CMRF-44 antibody-mediated depletion of activated human dendridic cells: a potential means for improving allograft survival1
2003; Wolters Kluwer; Volume: 75; Issue: 10 Linguagem: Inglês
10.1097/01.tp.0000062569.40977.66
ISSN1534-6080
AutoresThelma A. Koppi, David J. Munster, Len Brown, Kelli P. A. MacDonald, Derek N.J. Hart,
Tópico(s)Immune Cell Function and Interaction
ResumoActivated dendritic cells (DC) initiate immune responses by presenting antigen, including alloantigen from tissue grafts, to T lymphocytes. The potential to deplete or inactivate differentiated-activated DC during allogeneic transplantation represents a new approach to immunosuppression.The authors investigated the potential of the monoclonal antibody CMRF-44, which has specificity for a DC-associated differentiation-activation antigen, to induce complement-mediated lysis of activated human DC. Peripheral blood mononuclear cells (PBMC), or purified DC preparations, were cultured overnight to activate endogenous DC, resulting in the expression of CMRF-44 antigen and CD83. These were then treated with CMRF-44 and complement. Depletion of activated DC was monitored by flow cytometry.Eighty-nine percent of activated (CD83+) DC in cultured PBMC were depleted by treatment with CMRF-44 and autologous serum (AS) (complement source; mean percentage of CD83+-CD14--CD19- cells=0.06%; cf 0.50% for heat-inactivated AS controls, P<0.0005, n=7).

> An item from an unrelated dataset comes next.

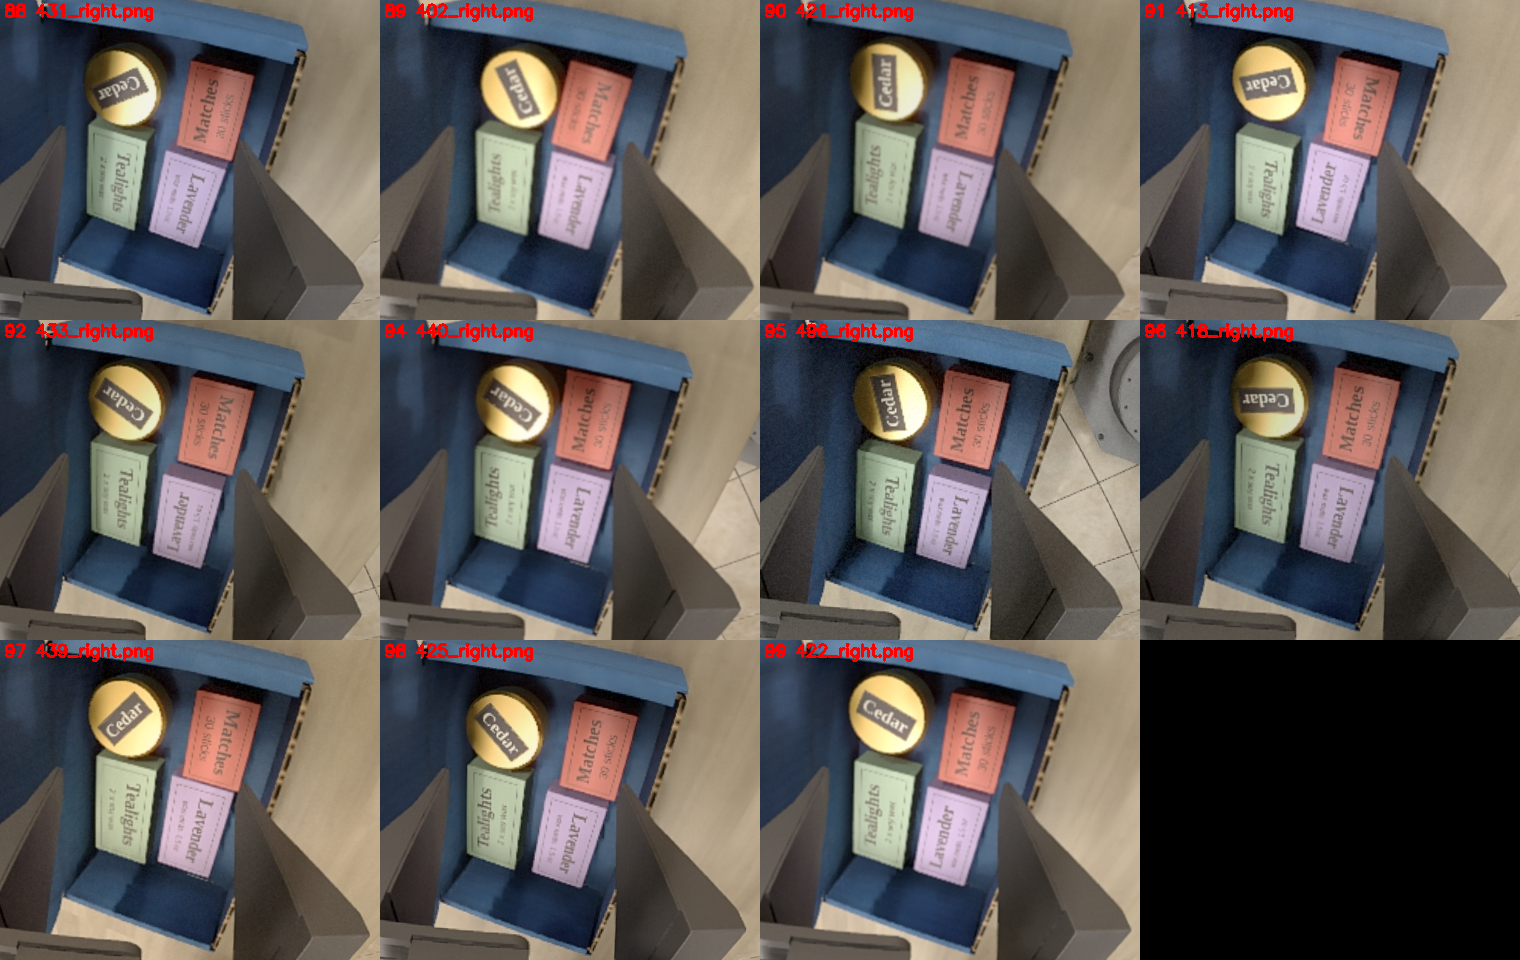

Ninety-five percent of cultured purified myeloid DC were depleted by this treatment, compared with only 43% of similarly treated lymphoid DC. Overnight culture also increases CMRF-44 antigen on a proportion of B cells and mononuclears, but only 24% of these cells were depleted. This treatment considerably reduced the ability of PBMC to stimulate allogeneic CD4+ CD45RA+ T lymphocytes. Similarly, the T-cell proliferative responses to recall and naive antigens were significantly reduced.CMRF-44 may be a suitable candidate for a new selective immunosuppressive strategy, targeting differentiated-activated but not resting DC. It may have applications in preventing GVHD in allogeneic bone marrow transplantation and facilitate immunoacceptance of solid organ allografts.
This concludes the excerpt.